Cavallo não perde oportunidade para fazer o Brasil de bode expiatório porque não pode sair da camisa-de-força do câmbio fixo, não consegue reverter as sombrias perspectivas que cercam a economia argentina e, sobretudo, porque não admite que naufraguem as suas ambições políticas de se tornar o próximo ocupante da Casa Rosada.
Daí agredir sistematicamente o Brasil, atropelando a verdade sem maiores cerimônias. Desta vez, além de confirmar que é um "casca-grossa", perdeu o senso do ridículo ao atribuir ao governo brasileiro uma "política de desvalorização" cambial, como se a grande desvalorização do real não estivesse afligindo o governo brasileiro tanto ou mais que o argentino.
Tem razão o presidente Fernando Henrique ao dizer que Cavallo "passou dos limites" - limites do bom senso e da boa educação.
O governo brasileiro também não é ingênuo a ponto de não perceber o que está por trás da proposta de Cavallo de estabelecer, entre os dois países e no quadro da coordenação macroeconômica do Mercosul, "bandas de distanciamento máximo entre as moedas". Estando o peso atrelado à paridade com o dólar, essa banda nada mais seria que a quebra do regime de câmbio flexível, ou seja, Cavallo quer que o Brasil adote o mesmo sistema que tem impedido a recuperação argentina.
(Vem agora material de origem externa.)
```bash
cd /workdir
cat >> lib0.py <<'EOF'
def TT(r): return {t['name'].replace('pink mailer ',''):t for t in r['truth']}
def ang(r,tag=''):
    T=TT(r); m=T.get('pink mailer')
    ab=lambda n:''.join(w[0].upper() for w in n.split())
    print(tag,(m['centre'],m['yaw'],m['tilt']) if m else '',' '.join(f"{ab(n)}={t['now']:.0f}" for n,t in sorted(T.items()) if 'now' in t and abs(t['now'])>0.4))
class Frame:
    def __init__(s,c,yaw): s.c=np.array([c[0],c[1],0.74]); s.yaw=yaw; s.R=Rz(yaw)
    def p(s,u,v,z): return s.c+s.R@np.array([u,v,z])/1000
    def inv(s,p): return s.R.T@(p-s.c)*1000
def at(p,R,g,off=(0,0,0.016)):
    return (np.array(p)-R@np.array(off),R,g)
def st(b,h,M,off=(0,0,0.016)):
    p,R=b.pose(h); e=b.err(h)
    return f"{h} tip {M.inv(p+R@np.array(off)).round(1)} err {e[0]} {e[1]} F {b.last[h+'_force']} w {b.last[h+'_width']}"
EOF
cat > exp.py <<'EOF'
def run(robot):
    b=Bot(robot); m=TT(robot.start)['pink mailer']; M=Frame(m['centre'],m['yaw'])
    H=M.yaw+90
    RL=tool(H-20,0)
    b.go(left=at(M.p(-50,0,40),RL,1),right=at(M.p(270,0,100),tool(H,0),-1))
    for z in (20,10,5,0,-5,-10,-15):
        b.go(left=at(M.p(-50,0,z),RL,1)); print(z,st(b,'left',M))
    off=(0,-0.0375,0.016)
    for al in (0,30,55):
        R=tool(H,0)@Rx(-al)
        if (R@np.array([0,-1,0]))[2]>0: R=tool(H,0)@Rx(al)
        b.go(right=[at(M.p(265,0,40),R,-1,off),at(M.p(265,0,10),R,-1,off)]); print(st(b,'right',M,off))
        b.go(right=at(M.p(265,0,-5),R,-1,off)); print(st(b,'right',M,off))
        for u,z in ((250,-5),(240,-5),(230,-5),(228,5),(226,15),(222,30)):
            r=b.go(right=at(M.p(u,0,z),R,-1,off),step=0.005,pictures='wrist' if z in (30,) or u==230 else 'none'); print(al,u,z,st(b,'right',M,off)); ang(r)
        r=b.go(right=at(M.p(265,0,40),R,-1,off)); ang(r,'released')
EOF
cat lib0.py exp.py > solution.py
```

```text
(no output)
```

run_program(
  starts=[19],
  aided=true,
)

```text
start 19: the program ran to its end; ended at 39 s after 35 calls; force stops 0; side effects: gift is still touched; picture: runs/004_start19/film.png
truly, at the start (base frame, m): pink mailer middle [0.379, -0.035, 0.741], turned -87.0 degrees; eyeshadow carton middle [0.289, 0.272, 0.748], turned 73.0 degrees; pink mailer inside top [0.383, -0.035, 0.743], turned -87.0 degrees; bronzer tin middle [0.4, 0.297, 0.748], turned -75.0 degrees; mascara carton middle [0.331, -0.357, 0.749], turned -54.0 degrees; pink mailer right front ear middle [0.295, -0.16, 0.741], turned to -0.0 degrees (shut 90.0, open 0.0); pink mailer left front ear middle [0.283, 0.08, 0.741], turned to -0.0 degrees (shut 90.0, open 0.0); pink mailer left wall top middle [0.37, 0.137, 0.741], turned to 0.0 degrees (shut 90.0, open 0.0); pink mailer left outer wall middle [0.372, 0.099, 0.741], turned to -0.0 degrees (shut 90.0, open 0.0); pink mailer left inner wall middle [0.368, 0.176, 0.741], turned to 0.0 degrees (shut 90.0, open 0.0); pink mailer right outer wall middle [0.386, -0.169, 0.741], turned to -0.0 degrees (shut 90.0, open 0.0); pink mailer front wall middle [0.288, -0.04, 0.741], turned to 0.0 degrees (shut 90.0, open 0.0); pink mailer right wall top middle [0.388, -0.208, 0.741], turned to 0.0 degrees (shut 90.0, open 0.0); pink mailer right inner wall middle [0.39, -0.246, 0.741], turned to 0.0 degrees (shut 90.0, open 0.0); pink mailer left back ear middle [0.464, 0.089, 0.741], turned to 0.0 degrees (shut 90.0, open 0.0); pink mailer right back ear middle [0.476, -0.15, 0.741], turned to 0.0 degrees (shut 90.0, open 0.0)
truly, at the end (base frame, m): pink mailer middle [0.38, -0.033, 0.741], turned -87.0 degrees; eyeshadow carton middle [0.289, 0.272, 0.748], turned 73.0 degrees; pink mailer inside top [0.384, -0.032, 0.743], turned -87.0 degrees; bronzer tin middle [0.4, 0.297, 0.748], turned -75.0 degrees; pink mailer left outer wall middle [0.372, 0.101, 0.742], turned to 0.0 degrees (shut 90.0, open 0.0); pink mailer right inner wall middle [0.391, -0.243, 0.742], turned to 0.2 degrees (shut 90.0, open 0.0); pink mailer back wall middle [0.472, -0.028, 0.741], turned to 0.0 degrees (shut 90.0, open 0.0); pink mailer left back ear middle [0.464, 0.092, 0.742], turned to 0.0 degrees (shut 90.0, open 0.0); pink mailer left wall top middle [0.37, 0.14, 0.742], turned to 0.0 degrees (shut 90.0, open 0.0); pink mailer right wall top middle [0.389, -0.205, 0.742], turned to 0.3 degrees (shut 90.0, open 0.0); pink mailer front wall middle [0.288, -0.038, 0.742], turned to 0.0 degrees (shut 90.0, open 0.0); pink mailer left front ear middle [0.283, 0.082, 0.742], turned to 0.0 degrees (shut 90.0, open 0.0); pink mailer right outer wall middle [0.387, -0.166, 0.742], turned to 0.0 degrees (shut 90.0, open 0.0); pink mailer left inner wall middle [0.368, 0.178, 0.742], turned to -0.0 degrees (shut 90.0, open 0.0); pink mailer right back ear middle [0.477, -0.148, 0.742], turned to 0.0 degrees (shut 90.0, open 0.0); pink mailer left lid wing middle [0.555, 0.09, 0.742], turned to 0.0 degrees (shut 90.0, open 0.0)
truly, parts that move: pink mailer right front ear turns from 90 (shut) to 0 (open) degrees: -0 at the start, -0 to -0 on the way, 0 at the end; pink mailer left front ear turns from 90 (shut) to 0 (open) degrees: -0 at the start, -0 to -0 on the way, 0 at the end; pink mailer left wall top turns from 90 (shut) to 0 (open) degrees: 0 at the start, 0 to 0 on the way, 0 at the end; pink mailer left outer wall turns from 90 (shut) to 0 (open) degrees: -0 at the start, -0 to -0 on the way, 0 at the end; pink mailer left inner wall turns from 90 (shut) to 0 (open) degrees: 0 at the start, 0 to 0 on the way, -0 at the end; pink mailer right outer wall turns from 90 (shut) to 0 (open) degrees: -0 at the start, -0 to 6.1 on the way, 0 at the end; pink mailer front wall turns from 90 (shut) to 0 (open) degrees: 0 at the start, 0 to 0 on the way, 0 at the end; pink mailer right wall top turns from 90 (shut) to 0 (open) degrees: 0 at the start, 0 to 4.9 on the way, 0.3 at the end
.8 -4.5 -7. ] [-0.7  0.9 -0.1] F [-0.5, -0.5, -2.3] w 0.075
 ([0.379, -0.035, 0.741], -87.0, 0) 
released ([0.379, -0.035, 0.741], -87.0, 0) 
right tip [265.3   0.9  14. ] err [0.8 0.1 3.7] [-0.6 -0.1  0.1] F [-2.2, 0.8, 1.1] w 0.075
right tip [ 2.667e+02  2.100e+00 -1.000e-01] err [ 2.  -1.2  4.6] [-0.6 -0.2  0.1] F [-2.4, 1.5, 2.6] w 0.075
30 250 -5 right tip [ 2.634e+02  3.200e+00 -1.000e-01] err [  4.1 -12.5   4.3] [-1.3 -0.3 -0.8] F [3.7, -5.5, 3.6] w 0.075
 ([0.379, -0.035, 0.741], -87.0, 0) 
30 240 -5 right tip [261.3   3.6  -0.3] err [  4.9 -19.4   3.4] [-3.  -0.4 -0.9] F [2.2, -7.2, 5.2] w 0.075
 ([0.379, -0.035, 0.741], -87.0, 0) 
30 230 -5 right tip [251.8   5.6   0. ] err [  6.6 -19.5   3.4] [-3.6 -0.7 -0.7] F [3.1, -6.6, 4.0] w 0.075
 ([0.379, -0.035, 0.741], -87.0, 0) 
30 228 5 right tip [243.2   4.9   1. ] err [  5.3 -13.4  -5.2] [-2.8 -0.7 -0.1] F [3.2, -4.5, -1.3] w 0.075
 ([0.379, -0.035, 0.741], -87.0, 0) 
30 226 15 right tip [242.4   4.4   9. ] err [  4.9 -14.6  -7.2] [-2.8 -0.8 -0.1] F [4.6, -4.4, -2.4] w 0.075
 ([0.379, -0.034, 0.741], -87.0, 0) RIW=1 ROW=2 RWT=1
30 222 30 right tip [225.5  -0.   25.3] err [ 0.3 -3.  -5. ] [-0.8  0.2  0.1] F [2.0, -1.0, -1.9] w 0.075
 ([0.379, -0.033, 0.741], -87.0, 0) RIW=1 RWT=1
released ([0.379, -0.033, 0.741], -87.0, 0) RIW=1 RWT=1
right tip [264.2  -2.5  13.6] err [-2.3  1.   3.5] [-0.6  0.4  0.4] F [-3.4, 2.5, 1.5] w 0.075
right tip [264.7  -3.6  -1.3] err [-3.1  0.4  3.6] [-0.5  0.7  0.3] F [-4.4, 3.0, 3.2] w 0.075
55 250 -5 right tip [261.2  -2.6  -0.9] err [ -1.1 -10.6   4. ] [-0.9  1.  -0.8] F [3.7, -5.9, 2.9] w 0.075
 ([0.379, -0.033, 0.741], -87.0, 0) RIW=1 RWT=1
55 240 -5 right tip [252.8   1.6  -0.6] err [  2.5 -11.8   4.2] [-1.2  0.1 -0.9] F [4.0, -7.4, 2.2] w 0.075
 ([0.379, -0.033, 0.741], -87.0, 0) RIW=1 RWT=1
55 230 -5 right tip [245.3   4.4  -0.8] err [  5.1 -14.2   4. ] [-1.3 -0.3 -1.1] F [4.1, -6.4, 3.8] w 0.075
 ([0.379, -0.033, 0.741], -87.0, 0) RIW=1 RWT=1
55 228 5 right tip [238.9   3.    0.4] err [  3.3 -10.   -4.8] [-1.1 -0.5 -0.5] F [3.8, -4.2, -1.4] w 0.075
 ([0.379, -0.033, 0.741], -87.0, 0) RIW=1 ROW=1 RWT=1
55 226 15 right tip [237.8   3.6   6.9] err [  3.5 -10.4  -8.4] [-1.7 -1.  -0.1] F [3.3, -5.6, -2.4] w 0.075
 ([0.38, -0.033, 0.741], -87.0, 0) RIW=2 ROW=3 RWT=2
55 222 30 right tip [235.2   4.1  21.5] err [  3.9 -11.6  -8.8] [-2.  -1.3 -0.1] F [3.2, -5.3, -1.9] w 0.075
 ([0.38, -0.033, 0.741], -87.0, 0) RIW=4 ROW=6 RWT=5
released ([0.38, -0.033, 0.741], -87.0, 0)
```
Só em um ponto o ministro Domingo Cavallo tem razão. Se o relacionamento especial entre os dois países é tão penoso para a Argentina, chegou mesmo o momento de revê-lo, não se afastando a hipótese de, livre dos compromissos do Mercosul, o Brasil procurar em outras partes parceiros comerciais menos hostis. É isso o que deseja o presidente Fernando de la Rúa?